I qualified as a mental health nurse from Keele University in September 2013 and undertook my first employment within NHS Tayside. Having gained clinical experience in inpatient substance misuse, and ‘Intensive Psychiatric Care’, I succeeded in obtaining my current role with Abertay University in November 2016.
My current role is split 50/50 between NHS Tayside and Abertay University. In NHS Tayside, I work clinically as a band 5 mental health nurse in a low secure forensic Unit (Rohallion Secure Care Clinic, Murray Royal Hospital Perth). This involves providing direct rehabilitative support and care to male patients with a forensic history. At Abertay I undertake research and teaching responsibilities. My research investigates mental health nursing processes and interventions. My teaching links theory to practice; I am able to provide ‘real life’ context and scenarios to much of the taught theory and demonstrate how the classroom work applies to the clinical environment.
As mentioned in my biography, my teaching links theory to practice.
My lectures and tutorials include: signs of symptoms of mental illness, clinical skills, communication techniques, elements of the mental health act and practical skills required of mental health nurses.
1. A Systematic Review of leave
'Leave' occurs when a mental health inpatient exits the hospital ward with the appropriate authorisation or agreement alone, or accompanied by staff, family, or friends. Limited research has addressed therapeutic as opposed to unauthorised leave and this evidence-base has not been systematically evaluated. Identified papers were assessed against quality criteria and critically evaluated. We calculated standardised leave rates where sufficient data is provided. The results yielded 28 papers of poor to moderate quality. Standardised leave rates in forensic settings reflect security level. There was no meaningful information on which to base calculation of rates for civil settings. The strongest evidence supports leave used for supervised discharge; all other forms of leave lack an evidence base. For all other forms of leave decisions appear to be made in the basis of heuristic rules and unsupported assumptions. In conclusion, clinical decision making about leave cannot claim to be based on a strong empirical evidence base. Research is urgently needed to provide information about best ways to support leave, what happens on leave.
2. Understanding the research priorities for nurses working in forensic mental healthcare
‘Setting the direction’ (NHS Scotland, 20141), the strategic plan for nursing in Scotland for 2020, envisages increased postgraduate development in research for nurses and midwives. Through their provision of direct and continuous care to individuals, families and communities, nurses and midwives are ideally placed to generate and prioritise clinically relevant questions.
To better understand nurses’ priorities for research in a forensic mental health service.
Participants and Setting: All mental health nurses (of any grade) working within the Rohallion Secure Clinic, Murray Royal Hospital, were eligible.
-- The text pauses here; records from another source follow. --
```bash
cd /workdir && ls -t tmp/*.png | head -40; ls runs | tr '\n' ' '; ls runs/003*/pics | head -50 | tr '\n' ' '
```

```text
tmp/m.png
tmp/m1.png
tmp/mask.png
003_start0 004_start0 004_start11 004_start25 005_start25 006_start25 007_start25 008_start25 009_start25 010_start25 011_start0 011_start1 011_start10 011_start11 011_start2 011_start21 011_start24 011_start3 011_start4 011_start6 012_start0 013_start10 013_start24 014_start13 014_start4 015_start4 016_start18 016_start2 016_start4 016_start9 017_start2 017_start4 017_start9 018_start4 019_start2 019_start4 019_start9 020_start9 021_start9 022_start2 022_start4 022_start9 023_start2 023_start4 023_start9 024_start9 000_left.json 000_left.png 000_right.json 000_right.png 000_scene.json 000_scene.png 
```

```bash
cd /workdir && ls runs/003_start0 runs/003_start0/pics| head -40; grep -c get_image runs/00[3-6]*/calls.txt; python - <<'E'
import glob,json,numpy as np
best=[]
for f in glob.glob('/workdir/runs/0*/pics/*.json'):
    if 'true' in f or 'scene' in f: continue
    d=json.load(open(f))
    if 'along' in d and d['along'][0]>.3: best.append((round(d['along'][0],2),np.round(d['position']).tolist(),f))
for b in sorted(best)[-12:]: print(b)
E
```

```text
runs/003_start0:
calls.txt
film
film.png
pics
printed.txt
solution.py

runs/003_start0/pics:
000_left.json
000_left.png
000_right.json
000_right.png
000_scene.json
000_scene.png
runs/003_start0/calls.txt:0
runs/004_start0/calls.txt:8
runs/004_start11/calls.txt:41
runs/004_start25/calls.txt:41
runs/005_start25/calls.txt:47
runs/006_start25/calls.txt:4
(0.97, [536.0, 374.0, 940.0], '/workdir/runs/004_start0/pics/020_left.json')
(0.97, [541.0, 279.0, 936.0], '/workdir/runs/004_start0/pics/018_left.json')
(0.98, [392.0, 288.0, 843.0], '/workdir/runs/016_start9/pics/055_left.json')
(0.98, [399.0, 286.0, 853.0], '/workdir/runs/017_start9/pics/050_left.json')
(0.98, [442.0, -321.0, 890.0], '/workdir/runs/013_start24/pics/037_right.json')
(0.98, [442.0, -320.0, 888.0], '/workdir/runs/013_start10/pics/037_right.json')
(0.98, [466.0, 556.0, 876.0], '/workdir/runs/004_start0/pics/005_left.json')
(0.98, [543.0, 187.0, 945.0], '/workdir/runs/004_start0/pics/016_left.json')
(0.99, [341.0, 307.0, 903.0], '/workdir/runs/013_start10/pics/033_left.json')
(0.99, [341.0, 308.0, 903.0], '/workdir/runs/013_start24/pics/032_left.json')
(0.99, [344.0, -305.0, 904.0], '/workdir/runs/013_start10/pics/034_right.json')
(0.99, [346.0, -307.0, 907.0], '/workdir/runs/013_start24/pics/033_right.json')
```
Design:A cross-sectional survey.
Measures: We designed the ‘Priorities for Research in Nursing Questionnaire; Forensic Mental Health Version’ (PRiNQ-FMH 1.0). The table of contents, from 3 leading mental health research journals was examined, namely; ‘The Journal of Psychiatric and Mental Health Nursing’, ‘The International Journal of Mental Health Nursing’, and ‘Issues in Mental Health Nursing’. For the year 2016, 27 original research items were identified, and information extracted about the aim of the study. This was phrased in terms of ‘research which….’ (e.g. ‘Research which aims to assess current knowledge and attitudes to recovery among nursing staff and patients in a secure, forensic setting’).
A scale was created asking participants to rate (answering either ‘not at all’, ‘a little’ ‘a fair amount’, ‘a moderate amount’, ‘a large amount’ or ‘a very large extent’) whether this research: would lead to improved patient outcomes; would lead to improved nursing practice; would lead to improved staff experience; could be done at Rohallion Unit; would be supported by managers; and should be a priority.
Procedure: Ethical approval was obtained from Abertay University. The survey was conducted on Survey Monkey and a link to this distributed via the NHS e-mail system.
As a consequence of this study, a research proposal has been developed; the aim of which is to understand the experiences of new graduate nurses in forensic mental health services in their first year of clinical practice via semi-structured interviews. This is awaiting approval from NHS Tayside’s ‘Research and Development’ and Ethical committee.
Barlow, E., 2014. Acute mental health nursing and prn medication administration: a review of the literature. Mental Health Nursing. Vol. 34 (6). PP. 13-15.
Barlow, E., 2015. A day in the life of Mental Health Nursing, Mental Health Nursing, Vol. 35(6). PP. 10-12.
Barlow, E., 2016. How is clinical decision making used when assessing the suicide risk for in-patients. Mental Health Nursing, Vol. 36(8). PP. 14-1
23rd Mental Health Nursing Research Conference
‘A systematic review of leave’.
Scottish Forensic Network Conference
‘A systematic review of leave’.
Attended a Borderline Personality Disorder support group through MIndspace, Perth. Here I delivered a session along with Professor Geoff Dickens, titled 'Lets talk about Borderline Personality Disorder' which discussed the science of BPD.